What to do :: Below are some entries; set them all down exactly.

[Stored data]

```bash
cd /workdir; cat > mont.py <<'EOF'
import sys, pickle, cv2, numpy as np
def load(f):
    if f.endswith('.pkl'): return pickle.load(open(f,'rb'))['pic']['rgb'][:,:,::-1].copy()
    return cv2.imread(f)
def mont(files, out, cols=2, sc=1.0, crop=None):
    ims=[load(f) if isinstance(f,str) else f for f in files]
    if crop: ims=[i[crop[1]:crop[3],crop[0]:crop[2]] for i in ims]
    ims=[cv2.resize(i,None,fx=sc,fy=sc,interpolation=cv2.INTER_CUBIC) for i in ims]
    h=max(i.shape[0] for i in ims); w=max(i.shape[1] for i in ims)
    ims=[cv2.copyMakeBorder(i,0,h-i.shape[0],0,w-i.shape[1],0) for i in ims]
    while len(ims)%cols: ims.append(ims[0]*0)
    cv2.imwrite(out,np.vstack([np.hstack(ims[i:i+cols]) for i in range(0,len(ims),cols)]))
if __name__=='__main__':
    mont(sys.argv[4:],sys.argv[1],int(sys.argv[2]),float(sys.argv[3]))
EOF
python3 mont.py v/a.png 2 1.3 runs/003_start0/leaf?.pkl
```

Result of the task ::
```bash
cd /workdir; cat > mont.py <<'EOF'
import sys, pickle, cv2, numpy as np
def load(f):
    if f.endswith('.pkl'): return pickle.load(open(f,'rb'))['pic']['rgb'][:,:,::-1].copy()
    return cv2.imread(f)
def mont(files, out, cols=2, sc=1.0, crop=None):
    ims=[load(f) if isinstance(f,str) else f for f in files]
    if crop: ims=[i[crop[1]:crop[3],crop[0]:crop[2]] for i in ims]
    ims=[cv2.resize(i,None,fx=sc,fy=sc,interpolation=cv2.INTER_CUBIC) for i in ims]
    h=max(i.shape[0] for i in ims); w=max(i.shape[1] for i in ims)
    ims=[cv2.copyMakeBorder(i,0,h-i.shape[0],0,w-i.shape[1],0) for i in ims]
    while len(ims)%cols: ims.append(ims[0]*0)
    cv2.imwrite(out,np.vstack([np.hstack(ims[i:i+cols]) for i in range(0,len(ims),cols)]))
if __name__=='__main__':
    mont(sys.argv[4:],sys.argv[1],int(sys.argv[2]),float(sys.argv[3]))
EOF
python3 mont.py v/a.png 2 1.3 runs/003_start0/leaf?.pkl
```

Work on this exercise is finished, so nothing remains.